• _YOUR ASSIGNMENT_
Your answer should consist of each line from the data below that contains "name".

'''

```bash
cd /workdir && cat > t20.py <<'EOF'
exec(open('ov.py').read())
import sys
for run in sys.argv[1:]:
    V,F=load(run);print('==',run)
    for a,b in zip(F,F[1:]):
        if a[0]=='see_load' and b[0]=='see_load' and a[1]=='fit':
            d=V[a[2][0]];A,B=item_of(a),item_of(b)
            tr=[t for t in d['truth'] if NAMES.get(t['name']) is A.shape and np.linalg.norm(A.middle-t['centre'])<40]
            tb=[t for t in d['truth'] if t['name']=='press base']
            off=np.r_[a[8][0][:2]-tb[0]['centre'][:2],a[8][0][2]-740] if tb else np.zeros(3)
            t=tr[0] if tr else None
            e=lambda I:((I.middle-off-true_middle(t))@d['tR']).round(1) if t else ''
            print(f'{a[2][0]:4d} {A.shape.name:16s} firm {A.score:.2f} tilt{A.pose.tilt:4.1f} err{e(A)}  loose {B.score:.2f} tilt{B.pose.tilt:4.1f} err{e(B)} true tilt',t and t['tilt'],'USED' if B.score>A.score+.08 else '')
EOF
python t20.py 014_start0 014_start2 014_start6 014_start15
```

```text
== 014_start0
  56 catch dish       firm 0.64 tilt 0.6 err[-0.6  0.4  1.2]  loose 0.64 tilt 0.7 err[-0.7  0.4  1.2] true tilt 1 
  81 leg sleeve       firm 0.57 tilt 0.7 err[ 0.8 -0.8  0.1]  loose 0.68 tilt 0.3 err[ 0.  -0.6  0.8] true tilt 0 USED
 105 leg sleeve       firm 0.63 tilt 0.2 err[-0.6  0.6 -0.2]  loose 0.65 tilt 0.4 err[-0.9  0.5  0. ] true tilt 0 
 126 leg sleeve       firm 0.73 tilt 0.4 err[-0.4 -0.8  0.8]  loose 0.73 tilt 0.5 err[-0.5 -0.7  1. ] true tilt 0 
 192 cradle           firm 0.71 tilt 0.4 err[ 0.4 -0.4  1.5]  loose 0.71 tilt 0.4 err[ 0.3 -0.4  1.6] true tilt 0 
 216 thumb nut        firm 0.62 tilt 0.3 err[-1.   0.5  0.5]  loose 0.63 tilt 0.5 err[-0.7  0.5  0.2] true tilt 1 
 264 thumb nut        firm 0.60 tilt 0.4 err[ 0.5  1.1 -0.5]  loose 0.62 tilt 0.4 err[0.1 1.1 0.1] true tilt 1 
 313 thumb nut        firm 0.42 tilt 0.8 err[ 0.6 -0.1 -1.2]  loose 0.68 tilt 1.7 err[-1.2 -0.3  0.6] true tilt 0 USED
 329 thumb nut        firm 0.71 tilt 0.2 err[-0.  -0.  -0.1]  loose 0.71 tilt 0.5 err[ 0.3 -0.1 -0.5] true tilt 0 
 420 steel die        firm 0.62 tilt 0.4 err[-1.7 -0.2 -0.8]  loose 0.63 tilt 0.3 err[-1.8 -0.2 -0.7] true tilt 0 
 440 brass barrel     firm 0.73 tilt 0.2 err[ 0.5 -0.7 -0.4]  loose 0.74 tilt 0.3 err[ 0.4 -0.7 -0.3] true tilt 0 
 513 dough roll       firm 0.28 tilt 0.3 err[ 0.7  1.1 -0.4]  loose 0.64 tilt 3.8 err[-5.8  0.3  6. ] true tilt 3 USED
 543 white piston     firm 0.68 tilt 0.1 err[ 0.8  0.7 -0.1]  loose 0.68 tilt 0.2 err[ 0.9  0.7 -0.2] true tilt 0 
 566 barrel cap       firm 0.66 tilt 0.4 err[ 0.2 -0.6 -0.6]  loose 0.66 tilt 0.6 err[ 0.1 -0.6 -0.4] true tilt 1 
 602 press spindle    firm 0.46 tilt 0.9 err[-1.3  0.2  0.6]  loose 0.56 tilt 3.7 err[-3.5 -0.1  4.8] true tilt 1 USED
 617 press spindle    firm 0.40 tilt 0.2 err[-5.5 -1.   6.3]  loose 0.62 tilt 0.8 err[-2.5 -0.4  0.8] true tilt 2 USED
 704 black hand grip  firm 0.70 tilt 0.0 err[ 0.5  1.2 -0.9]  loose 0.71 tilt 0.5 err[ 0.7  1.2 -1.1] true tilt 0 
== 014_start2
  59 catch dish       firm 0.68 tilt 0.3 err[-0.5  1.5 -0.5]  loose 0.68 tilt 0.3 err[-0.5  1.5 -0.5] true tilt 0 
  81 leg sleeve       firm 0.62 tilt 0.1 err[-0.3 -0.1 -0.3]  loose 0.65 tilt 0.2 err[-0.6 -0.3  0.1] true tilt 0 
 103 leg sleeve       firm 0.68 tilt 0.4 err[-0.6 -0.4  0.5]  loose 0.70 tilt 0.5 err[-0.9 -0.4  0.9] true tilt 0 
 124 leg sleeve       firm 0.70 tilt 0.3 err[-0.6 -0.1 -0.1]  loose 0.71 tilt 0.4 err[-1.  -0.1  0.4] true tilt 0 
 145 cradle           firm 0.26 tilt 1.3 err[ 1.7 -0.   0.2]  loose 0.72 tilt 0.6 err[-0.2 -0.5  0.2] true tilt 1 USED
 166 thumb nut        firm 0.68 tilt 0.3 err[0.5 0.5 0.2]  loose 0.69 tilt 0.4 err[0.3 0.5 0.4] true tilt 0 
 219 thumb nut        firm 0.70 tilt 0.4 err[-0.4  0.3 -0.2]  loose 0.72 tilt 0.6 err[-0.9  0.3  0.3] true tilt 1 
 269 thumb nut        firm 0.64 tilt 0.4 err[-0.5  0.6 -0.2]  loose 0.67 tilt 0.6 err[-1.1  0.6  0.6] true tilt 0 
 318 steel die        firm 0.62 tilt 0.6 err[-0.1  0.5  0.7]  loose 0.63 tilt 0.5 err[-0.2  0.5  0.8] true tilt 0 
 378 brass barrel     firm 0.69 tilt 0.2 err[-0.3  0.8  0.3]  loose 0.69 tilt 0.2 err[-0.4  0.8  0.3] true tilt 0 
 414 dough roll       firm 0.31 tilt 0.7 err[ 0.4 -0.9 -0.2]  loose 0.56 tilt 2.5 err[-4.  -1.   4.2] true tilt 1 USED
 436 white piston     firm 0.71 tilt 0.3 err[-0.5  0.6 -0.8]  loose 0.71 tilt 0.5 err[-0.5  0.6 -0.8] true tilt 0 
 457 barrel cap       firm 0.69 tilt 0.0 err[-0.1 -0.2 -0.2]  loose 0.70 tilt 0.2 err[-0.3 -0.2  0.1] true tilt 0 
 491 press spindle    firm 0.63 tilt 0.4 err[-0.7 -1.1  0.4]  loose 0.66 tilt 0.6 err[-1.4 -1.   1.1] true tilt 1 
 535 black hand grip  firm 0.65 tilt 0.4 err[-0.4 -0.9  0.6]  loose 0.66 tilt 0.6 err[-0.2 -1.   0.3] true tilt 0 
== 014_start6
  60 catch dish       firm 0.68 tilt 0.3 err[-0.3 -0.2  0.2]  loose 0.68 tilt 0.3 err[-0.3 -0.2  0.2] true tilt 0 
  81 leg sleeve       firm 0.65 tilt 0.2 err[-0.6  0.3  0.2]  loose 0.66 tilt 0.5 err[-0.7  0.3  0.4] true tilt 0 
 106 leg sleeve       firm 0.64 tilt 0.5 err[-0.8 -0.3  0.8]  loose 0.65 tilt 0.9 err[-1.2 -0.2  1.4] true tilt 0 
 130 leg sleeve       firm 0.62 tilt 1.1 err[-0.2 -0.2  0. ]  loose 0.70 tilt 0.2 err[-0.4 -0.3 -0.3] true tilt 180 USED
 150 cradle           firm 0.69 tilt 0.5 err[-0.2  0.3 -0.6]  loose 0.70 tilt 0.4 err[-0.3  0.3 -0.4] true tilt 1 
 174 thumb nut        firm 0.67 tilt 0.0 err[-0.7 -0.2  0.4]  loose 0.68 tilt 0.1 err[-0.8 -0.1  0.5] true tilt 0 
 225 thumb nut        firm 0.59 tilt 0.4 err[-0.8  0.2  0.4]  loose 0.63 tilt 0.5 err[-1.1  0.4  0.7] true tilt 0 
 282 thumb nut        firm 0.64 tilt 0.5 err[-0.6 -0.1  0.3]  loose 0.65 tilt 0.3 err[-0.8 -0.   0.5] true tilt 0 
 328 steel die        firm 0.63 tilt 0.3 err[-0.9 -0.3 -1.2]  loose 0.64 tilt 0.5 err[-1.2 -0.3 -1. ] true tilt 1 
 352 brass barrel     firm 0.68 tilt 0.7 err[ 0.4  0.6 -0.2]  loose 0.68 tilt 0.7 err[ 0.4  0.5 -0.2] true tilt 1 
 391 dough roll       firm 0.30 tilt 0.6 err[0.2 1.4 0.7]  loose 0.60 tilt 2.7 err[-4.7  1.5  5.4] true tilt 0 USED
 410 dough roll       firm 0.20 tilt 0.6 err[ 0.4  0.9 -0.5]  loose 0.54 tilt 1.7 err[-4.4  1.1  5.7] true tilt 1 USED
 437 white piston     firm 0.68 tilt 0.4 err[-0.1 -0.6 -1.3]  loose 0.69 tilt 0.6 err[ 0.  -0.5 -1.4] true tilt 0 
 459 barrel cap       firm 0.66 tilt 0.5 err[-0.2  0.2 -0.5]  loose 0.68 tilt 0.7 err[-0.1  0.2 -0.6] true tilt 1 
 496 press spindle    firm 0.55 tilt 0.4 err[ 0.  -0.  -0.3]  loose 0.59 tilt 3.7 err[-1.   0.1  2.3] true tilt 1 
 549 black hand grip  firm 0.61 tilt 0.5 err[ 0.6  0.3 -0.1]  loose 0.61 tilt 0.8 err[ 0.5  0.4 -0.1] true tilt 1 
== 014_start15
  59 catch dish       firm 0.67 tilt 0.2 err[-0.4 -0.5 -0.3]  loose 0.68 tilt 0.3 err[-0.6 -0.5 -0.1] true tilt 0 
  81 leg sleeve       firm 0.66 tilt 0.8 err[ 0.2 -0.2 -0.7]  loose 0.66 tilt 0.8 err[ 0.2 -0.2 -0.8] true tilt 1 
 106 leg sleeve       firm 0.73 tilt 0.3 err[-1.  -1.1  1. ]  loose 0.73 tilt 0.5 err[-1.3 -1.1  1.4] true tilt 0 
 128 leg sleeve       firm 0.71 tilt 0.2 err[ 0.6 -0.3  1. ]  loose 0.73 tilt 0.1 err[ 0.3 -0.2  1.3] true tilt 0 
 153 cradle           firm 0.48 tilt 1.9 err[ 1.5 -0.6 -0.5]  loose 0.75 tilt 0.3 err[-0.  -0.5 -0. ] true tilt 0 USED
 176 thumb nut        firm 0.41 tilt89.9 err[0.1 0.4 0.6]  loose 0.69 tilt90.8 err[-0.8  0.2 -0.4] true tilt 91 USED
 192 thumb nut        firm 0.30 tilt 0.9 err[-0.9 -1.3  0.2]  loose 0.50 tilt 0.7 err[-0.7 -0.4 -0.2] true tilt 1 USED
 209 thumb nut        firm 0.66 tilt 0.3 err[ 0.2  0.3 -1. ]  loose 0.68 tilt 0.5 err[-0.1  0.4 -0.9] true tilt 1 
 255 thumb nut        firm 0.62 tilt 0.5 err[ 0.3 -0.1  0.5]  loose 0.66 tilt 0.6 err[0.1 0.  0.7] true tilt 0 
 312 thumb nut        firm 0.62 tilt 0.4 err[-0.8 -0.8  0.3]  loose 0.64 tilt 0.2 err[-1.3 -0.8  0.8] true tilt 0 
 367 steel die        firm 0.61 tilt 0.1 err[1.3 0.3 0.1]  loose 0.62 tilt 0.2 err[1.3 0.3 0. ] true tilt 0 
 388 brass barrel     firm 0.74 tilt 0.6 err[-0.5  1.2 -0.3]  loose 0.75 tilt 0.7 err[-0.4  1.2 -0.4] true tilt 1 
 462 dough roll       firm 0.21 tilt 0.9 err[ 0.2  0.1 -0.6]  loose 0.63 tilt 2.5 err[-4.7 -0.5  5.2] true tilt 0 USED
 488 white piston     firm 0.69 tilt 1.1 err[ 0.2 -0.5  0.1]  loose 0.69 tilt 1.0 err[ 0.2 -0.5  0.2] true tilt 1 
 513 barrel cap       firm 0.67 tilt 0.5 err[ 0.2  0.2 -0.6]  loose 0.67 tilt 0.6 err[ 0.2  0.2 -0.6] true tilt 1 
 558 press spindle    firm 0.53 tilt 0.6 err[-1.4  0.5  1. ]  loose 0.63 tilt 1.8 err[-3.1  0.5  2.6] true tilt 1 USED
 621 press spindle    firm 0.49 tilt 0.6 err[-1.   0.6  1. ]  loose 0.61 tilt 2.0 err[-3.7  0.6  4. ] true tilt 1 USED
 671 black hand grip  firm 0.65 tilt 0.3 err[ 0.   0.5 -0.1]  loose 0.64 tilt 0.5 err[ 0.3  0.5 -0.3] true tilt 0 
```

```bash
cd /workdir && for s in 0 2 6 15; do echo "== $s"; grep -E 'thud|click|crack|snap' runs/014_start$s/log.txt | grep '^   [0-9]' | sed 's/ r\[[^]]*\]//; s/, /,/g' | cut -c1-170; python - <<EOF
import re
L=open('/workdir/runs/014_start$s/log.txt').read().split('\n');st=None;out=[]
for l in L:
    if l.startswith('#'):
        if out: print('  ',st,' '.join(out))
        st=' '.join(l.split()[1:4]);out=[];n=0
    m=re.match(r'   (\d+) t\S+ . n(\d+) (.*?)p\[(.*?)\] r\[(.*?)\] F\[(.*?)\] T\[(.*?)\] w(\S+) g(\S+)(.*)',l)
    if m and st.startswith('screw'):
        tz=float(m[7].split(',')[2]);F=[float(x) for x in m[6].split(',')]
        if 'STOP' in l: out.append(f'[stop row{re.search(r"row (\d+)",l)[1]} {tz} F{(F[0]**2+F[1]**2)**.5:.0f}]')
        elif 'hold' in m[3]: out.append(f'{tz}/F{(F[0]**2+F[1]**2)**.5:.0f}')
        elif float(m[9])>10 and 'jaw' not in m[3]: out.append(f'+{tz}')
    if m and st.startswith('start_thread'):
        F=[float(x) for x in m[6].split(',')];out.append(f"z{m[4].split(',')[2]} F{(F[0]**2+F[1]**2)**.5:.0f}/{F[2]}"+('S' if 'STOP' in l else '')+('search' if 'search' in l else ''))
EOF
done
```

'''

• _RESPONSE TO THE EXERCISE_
            tr=[t for t in d['truth'] if NAMES.get(t['name']) is A.shape and np.linalg.norm(A.middle-t['centre'])<40]
            tb=[t for t in d['truth'] if t['name']=='press base']
            print(f'{a[2][0]:4d} {A.shape.name:16s} firm {A.score:.2f} tilt{A.pose.tilt:4.1f} err{e(A)}  loose {B.score:.2f} tilt{B.pose.tilt:4.1f} err{e(B)} true tilt',t and t['tilt'],'USED' if B.score>A.score+.08 else '')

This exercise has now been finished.